L'analyse en termes d'actes illocutoires est utile ici, puisqu'elle montre bien le caractère ''self-defeating'' (= "contraire au but recherché", je n'ai pas de meilleure traduction) de certains énoncés tels que ''Il pleut, mais je ne le crois pas'', ''Pyongyang est la capitale de la Corée du Nord, mais je ne le sais pas'', etc.): la négation de la croyance ou du savoir est contraire à une composante essentielle de l'acte d'affirmation qui est un assertif, à savoir: la condition de sincérité, qui exige que le locuteur croie à ce qu'il dit.
Pour montrer la complexité de nos tournures de langage quotidiennes face à cette explication abrupte, le texte de Bovens a voulu tenir compte de la temporalité dans l'analyse là où d'autres ont insisté davantage sur le type de pronom personnel employé (l'absurdé des énoncés disparaît si l'on remplace la 1ère personne par la 3e, par exemple).

Pour finir par le commencement, Bovens cherche ainsi à montrer qu'un jeune idéaliste de 20 ans peut affirmer qu'un socialiste de 40 ans n'a pas de tête sans réduire ses propres opinions à l'absurde: tant qu'il a 20 ans, il est en droit de se bercer d'illusions et d'en avoir conscience. Comme quoi l'analyse logique du langage peut contribuer à adoucir la colère des adultes face aux revendications souvent naïves des jeunes irénistes en culotte déchirée.

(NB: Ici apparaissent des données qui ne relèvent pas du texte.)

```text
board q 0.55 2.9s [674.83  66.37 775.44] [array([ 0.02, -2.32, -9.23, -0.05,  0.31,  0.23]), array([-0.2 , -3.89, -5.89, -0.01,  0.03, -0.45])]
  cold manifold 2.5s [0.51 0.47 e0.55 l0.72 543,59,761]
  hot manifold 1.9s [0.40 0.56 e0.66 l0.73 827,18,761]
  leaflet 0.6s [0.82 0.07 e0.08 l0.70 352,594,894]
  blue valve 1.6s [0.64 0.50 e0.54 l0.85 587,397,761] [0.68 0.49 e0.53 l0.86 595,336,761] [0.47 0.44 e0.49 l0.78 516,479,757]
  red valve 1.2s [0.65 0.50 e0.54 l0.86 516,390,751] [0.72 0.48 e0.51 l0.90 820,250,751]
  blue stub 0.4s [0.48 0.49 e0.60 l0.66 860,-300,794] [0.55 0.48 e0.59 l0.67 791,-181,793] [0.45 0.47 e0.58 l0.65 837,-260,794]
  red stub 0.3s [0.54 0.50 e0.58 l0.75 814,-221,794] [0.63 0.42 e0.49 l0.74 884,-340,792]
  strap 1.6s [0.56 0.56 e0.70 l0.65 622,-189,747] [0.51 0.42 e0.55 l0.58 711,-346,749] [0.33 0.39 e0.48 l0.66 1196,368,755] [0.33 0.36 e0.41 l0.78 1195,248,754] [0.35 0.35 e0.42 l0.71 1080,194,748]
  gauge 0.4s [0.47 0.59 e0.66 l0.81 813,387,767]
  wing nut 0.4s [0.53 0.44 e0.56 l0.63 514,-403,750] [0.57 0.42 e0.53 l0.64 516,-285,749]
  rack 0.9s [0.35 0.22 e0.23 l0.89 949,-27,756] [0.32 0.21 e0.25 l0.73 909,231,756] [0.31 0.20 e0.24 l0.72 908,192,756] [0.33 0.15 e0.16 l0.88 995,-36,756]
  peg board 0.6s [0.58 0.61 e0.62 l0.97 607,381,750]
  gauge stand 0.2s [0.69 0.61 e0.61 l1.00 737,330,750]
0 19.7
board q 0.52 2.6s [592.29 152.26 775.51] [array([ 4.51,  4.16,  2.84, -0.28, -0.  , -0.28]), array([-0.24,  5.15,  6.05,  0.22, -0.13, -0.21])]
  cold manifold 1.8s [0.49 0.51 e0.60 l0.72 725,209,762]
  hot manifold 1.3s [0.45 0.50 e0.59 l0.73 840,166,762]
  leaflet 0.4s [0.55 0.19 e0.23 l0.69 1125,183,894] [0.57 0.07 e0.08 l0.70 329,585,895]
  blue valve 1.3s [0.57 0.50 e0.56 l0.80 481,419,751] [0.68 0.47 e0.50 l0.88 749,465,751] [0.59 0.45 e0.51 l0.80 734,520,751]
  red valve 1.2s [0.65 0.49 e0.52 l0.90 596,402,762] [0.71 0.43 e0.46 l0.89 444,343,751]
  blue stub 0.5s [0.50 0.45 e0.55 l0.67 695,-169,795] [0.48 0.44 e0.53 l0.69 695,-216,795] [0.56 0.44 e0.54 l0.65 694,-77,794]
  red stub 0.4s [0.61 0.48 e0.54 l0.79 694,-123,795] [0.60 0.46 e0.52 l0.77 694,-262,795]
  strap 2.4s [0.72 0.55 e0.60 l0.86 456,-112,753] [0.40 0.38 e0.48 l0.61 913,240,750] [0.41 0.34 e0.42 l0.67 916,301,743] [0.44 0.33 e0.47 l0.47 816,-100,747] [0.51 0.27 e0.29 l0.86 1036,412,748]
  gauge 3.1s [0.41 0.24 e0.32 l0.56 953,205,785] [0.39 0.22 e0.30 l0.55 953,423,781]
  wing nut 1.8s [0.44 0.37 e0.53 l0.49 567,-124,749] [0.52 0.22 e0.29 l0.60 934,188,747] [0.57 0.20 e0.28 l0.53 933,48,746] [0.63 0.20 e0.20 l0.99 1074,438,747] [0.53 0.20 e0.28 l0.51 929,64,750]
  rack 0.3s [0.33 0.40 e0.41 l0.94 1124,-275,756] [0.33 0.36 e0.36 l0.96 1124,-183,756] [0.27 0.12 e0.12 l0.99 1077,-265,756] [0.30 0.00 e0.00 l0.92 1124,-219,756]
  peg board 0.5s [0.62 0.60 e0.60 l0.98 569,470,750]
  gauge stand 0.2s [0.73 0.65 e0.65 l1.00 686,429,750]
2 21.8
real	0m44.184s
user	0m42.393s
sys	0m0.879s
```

Etonnant, non? Je n'ai jamais suivi cette approche tolérante de la rationalité, personnellement, puisqu'il m'a toujours paru stupide de suivre une voie qui me paraîssait vouée à devenir tôt ou tard simpliste voire infantile. "Pourquoi ne pas gagner du temps en pensant dès l'âge de 20 ans ce qui sera crédité à 40?" Réponse: parce qu'il faut que jeunesse se fasse, diantre! Ne pas chercher à grandir trop vite? Mauvaise pioche ...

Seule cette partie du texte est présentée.